Though we cannot count on positive macromutations for the origin of synorganized new structures and functions, strong saltations in phenotypes due to losses-of-function mutations appear to be quite common especially in island populations— not least in birds (see examples above). Such losses of functions cannot, however, bridge the gap between dinosaurs and birds. Nevertheless they may explain how birds could have lost their flight abilities and why secondary flightless birds have probably, but unjustifiably so, been confused with dinosaurs on their evolutionary way to birds (Feduccia). 

(2) Gradualism with its “innumerable slight variations,” “extremely slight variations,” and “infinitesimally small inherited variations,” etc., by mutations, which “have only slight or even invisible effects on the phenotype” (Mayr) has also been found to be totally invalid/impotent/baseless in order to explain the origin of synorganized new structures and primary species. Gradualism’s postulates are in severe/utmost/extreme contradiction to the paleontological facts — as noted by many paleontologists, past and present. 

(3) Natural selection can explain “the survival of the fittest but not the arrival of the fittest.” “Can the struggle for existence create? It can and must eradicate, hence kill. But it can’t create anything. Just as a sieve cannot create new grains, but can only sift the existing ones” (Nilsson). 

(4) Cladistics: “…among the major problems is that convergence [is] a predominant phenomenon in vertebrates” — as has also recently been analyzed by biologist Reinhard Junker in his paper “Vogelmerkmale bei Dinosauriern Vorläuferstadien oder Konvergenzen?” Studium Integrale, Oktober 2020, pp. 68-77 (cladistic systematics presupposed).

(5) Dollo’s law: “[A]n organism cannot return, even partially, to a former state already realized in the series of its ancestors.” The hypothesis that dinosaurs gave rise to birds implies a massive violation of that law: The extraordinarily short dinosaur arms — derived from much longer ones —  would again have been strongly re-elongated for birds. However, even in extant birds “there is no example of a secondarily flightless bird having re-elongated its wings and therefore having re-evolved flight; and one can assume the same would apply to dinosaurs.” 

(6) Bird and dinosaur hand: “Our Science paper conclusively demonstrated that by any embryological yardstick, the avian hand was composed of the middle three digits, II-III-IV” (p. 142) whereas in theropods it is I-II-III. There is no obvious selective advantage for the homeotic frame-shift hypothesis, “and also if such a dramatic change were commonplace it would negate the use of paleontological cladistics based almost entirely on skeletal morphology to resolve phylogenies” (Feduccia). 
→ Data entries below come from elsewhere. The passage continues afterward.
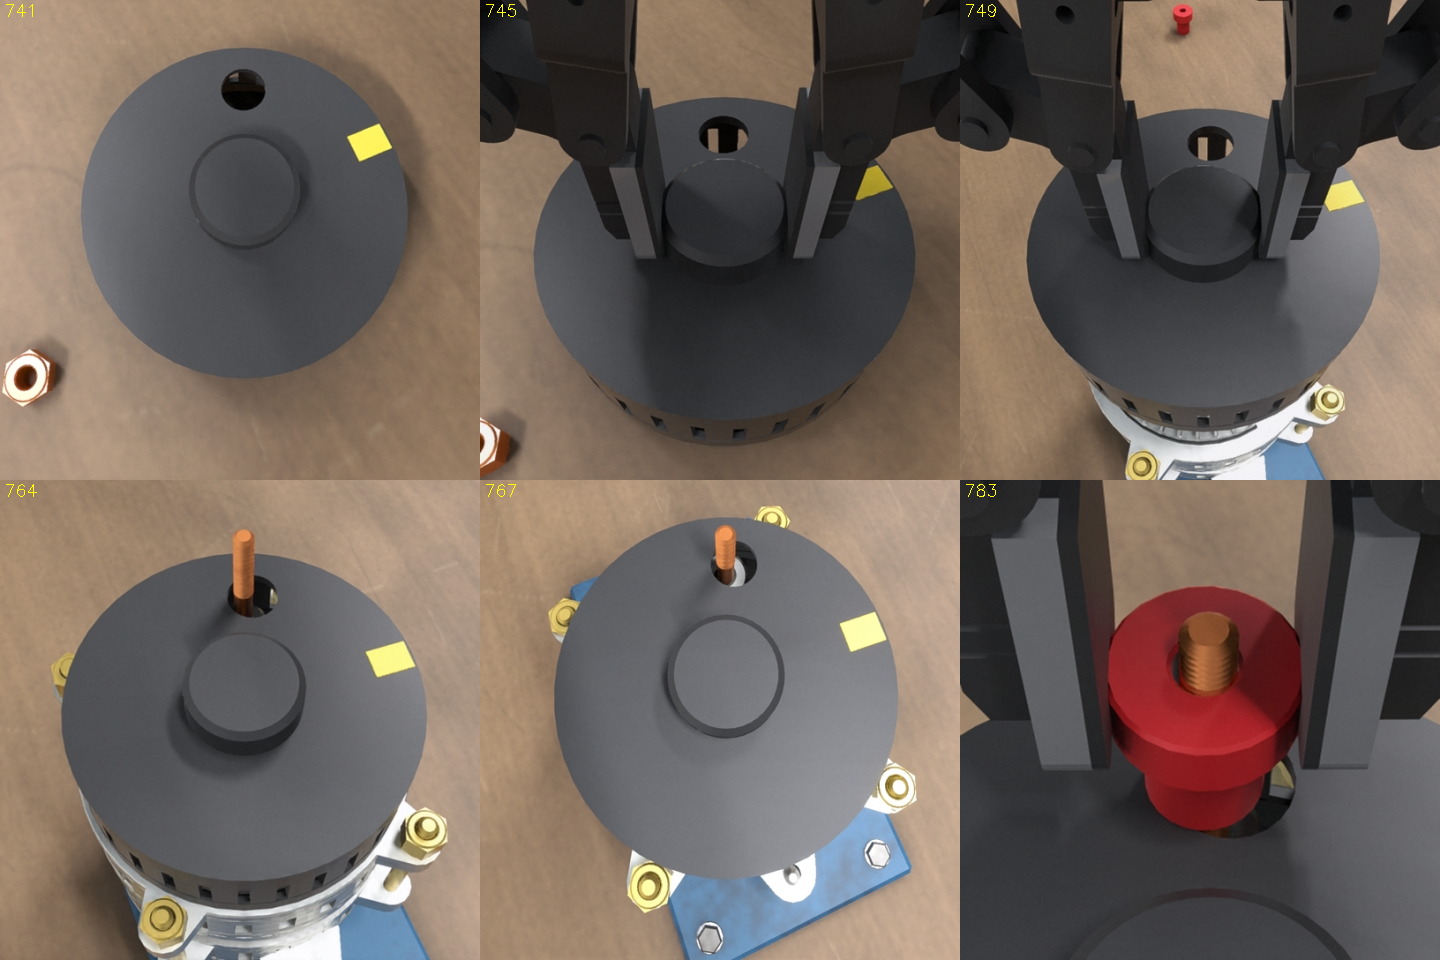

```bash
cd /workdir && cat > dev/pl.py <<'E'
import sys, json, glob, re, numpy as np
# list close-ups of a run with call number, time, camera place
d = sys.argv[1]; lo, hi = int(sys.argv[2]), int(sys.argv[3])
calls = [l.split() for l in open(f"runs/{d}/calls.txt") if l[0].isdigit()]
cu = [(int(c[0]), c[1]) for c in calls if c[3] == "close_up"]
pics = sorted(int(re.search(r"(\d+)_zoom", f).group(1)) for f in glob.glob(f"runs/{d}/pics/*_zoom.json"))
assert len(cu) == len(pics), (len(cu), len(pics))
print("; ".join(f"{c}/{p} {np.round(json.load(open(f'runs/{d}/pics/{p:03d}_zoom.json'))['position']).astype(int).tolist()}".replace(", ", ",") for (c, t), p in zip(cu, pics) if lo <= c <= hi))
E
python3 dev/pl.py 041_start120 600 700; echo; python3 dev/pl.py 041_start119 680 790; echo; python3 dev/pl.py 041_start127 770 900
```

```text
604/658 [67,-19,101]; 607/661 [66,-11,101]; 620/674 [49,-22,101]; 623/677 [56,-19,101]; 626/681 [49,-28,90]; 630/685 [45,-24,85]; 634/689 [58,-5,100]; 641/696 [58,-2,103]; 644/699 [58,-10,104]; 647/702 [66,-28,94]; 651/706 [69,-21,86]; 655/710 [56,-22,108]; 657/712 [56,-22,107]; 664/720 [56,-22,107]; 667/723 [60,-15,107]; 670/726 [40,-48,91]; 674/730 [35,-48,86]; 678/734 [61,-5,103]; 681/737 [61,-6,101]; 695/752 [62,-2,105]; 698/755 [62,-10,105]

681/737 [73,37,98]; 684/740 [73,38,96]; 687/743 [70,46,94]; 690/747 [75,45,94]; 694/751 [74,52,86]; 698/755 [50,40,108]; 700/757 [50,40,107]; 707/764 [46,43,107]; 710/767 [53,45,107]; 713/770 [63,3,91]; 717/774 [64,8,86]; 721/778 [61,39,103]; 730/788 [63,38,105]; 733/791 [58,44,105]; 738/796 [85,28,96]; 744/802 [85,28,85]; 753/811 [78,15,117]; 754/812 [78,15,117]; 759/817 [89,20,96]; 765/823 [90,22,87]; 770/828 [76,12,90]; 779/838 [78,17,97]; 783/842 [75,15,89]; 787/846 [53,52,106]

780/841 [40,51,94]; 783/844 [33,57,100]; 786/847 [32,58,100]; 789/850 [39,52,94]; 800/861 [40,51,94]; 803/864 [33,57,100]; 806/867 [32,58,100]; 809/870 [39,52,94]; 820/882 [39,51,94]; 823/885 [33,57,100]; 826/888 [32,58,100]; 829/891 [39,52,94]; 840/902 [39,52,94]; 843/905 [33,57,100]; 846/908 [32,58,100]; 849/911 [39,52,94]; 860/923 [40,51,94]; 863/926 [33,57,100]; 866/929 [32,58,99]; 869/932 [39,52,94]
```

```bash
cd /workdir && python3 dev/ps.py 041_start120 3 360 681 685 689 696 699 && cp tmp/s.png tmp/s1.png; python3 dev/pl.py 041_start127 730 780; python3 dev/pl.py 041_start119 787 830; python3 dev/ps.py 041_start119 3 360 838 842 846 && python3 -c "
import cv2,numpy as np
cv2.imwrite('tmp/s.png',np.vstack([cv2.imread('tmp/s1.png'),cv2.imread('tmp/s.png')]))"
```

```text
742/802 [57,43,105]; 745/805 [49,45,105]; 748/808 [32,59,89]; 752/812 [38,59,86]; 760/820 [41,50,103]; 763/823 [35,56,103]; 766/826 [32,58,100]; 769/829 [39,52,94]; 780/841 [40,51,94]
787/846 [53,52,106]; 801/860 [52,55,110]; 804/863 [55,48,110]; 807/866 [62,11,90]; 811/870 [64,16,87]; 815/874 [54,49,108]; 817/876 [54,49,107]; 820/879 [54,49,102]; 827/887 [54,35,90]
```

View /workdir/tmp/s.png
(7) Topsy-turvy phylogeny: As shown in detail above, the phylogenetic sequence of the dinosaur to bird hypothesis starting with Sinosauropteryx (which should thus be the oldest but is from the Lower Cretaceous) is to an astonishing degree in discord with the dates usually given for the paleontological record. 

(8) “Archaeopteryx remains a volant bird by almost any anatomical yardstick.” 

(9) The abrupt appearance of all modern bird families and orders (bird evolution’s “big bang”) being even richer and more comprehensive in Eocene strata than they are today speaks for intelligent/ingenious design (on the other hand, “infinitesimally small inherited variations” and genetic saltations are equally improbable). 

(10) “De Beer’s axiom, I believe, still holds: if it has feathers and avian flight wings, it’s a bird” (italics by Feduccia, 2020, p. 312).